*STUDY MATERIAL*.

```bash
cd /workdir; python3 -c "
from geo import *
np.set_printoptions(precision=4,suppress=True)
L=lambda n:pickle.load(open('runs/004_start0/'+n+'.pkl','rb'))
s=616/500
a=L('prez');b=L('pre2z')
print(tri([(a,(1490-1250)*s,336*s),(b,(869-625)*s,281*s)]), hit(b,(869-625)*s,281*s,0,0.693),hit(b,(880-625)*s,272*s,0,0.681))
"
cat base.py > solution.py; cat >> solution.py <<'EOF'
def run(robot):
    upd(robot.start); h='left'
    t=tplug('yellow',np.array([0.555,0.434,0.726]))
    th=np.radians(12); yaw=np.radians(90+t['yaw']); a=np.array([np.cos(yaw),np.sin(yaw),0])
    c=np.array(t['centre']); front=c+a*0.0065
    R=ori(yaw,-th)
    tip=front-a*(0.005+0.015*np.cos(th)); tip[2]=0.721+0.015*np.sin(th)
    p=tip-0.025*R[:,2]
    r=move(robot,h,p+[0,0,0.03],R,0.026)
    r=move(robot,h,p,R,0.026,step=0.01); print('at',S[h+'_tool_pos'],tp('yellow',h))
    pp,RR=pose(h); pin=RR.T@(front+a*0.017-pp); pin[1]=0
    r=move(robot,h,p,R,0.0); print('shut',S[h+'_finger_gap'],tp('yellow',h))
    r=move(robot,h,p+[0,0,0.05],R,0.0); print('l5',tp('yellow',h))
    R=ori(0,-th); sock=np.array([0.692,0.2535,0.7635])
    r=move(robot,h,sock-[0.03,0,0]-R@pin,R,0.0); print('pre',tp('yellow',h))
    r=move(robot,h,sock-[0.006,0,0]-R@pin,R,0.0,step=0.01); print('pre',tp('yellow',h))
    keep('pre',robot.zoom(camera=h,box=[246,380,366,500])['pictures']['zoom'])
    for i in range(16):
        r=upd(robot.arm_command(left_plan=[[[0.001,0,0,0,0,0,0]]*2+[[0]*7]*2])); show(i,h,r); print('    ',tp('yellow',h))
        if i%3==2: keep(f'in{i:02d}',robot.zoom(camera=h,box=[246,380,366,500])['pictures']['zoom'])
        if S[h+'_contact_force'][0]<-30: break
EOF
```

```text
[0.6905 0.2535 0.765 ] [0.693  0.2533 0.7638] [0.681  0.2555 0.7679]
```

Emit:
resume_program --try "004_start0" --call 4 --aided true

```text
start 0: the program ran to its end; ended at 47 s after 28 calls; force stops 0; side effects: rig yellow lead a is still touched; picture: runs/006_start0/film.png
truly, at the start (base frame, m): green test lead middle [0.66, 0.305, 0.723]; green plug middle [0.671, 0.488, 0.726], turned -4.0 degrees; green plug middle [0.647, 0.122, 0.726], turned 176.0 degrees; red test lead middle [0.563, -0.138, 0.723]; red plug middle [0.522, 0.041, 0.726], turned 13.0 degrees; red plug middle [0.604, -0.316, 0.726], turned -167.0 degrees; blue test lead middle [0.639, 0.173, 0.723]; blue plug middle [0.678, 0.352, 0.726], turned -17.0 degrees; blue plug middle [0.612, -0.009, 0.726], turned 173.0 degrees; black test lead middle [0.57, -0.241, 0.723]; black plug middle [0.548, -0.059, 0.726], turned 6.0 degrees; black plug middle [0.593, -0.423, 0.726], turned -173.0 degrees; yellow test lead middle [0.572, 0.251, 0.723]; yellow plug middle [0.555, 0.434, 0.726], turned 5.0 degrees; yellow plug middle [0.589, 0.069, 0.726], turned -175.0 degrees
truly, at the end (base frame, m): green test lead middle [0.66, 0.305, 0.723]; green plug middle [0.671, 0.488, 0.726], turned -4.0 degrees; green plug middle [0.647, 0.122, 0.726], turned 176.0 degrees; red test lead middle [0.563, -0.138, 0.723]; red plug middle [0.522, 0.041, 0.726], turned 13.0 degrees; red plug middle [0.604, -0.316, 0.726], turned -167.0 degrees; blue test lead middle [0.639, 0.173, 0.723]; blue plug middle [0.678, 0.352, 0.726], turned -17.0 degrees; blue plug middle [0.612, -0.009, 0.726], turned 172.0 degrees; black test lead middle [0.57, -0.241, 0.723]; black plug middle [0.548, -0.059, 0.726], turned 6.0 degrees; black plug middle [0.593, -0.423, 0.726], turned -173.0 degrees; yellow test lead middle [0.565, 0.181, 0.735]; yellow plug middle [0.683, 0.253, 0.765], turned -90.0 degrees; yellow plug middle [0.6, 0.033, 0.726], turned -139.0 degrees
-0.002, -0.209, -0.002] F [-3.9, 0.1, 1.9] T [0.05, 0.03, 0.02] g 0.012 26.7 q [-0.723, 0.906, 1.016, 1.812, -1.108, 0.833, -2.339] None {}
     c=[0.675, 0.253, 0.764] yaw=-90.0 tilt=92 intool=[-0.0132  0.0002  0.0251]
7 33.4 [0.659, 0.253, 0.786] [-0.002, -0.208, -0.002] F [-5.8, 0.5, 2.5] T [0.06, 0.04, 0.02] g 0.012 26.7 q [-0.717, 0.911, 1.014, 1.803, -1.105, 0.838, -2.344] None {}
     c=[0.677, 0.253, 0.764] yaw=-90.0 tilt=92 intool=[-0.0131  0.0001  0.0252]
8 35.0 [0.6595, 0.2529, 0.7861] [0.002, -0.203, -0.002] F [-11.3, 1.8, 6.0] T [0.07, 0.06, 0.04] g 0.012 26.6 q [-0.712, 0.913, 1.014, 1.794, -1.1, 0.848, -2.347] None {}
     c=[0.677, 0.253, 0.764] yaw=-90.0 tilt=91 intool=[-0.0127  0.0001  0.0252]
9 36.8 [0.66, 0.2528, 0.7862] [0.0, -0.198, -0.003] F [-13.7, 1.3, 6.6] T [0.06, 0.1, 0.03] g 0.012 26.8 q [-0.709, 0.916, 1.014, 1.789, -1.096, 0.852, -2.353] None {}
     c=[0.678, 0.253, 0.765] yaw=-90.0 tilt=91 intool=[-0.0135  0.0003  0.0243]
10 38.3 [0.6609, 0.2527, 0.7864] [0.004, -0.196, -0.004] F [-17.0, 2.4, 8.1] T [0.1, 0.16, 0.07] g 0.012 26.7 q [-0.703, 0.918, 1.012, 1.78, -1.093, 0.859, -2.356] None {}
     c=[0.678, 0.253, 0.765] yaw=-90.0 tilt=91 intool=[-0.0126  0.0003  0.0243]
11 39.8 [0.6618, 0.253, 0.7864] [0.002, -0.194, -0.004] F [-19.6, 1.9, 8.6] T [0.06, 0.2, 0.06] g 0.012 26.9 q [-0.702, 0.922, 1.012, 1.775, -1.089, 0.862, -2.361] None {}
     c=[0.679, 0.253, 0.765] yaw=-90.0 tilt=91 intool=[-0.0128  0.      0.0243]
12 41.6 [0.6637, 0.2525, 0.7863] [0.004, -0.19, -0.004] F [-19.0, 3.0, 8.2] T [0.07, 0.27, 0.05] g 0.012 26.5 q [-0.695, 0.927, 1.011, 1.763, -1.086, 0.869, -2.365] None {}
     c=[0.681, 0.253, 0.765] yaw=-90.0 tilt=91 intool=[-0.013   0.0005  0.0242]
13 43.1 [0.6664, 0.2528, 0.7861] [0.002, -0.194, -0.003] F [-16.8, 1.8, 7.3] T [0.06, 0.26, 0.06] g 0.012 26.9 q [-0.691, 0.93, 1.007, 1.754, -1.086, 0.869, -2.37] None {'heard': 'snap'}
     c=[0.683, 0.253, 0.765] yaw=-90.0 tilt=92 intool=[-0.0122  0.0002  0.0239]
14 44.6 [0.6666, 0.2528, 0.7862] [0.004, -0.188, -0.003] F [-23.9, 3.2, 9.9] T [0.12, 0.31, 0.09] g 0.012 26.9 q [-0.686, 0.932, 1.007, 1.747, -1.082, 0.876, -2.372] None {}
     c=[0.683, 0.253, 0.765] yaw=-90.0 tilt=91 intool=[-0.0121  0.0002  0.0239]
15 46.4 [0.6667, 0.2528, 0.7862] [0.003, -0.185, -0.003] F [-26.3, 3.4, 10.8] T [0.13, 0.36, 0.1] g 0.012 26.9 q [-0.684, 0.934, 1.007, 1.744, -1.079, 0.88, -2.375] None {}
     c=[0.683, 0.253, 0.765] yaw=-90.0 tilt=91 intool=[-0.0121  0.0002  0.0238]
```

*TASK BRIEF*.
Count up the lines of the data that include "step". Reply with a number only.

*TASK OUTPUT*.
2